First Author  Zheng J Year  2013
Journal  Sci Transl Med Volume  5
Issue  168 Pages  168ra9
PubMed ID  23325802 Mgi Jnum  J:194556
Mgi Id  MGI:5474159 Doi  10.1126/scitranslmed.3004943
Citation  Zheng J, et al. (2013) Human CD8+ regulatory T cells inhibit GVHD and preserve general immunity in humanized mice. Sci Transl Med 5(168):168ra9
abstractText  Graft-versus-host disease (GVHD) is a lethal complication of allogeneic bone marrow transplantation (BMT). Immunosuppressive agents are currently used to control GVHD but may cause general immune suppression and limit the effectiveness of BMT. Adoptive transfer of regulatory T cells (T(regs)) can prevent GVHD in rodents, suggesting a therapeutic potential of T(regs) for GVHD in humans. However, the clinical application of T(reg)-based therapy is hampered by the low frequency of human T(regs) and the lack of a reliable model to test their therapeutic effects in vivo. Recently, we successfully generated human alloantigen-specific CD8(hi) T(regs) in a large scale from antigenically naive precursors ex vivo using allogeneic CD40-activated B cells as stimulators. We report a human allogeneic GVHD model established in humanized mice to mimic GVHD after BMT in humans.

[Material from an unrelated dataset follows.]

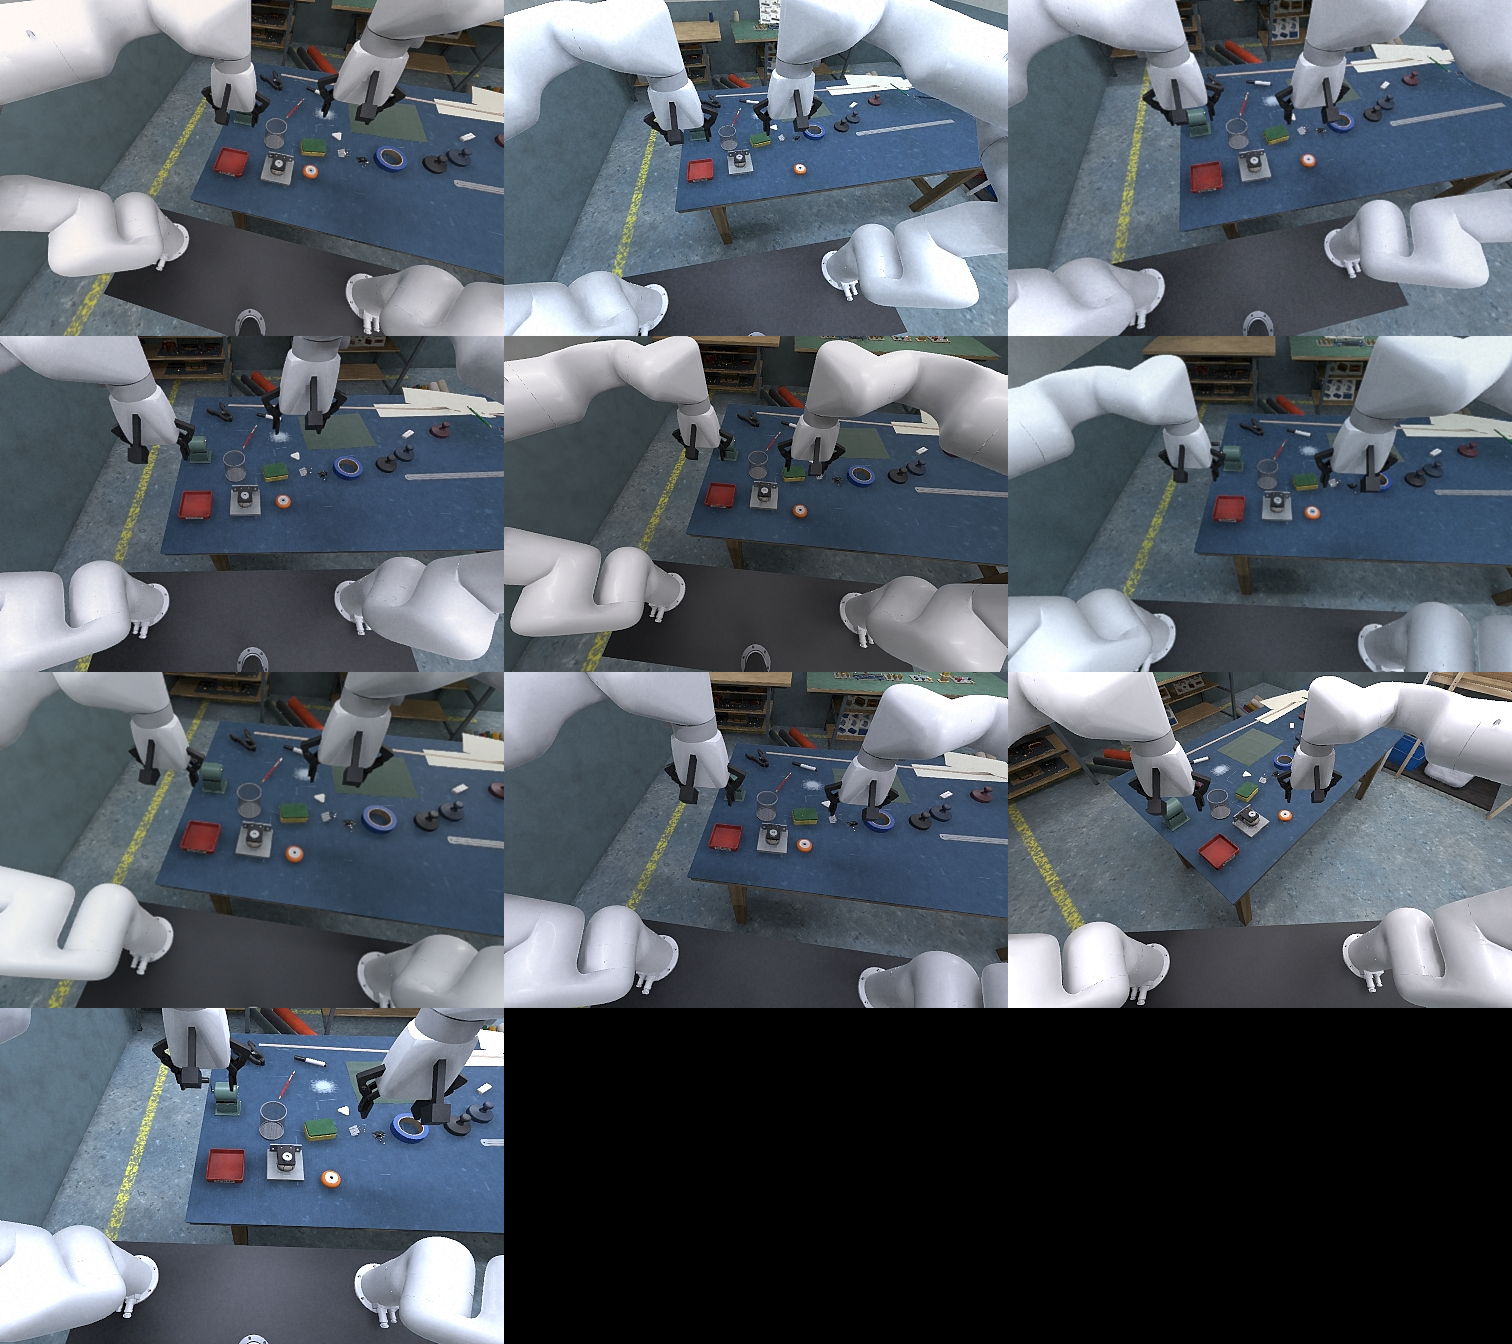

We demonstrate that ex vivo-induced CD8(hi) T(regs) controlled GVHD in an allospecific manner by reducing alloreactive T cell proliferation as well as decreasing inflammatory cytokine and chemokine secretion within target organs through a CTLA-4-dependent mechanism in humanized mice. These CD8(hi) T(regs) induced long-term tolerance effectively without compromising general immunity and graft-versus-tumor activity. Our results support testing of human CD8(hi) T(regs) in GVHD in clinical trials.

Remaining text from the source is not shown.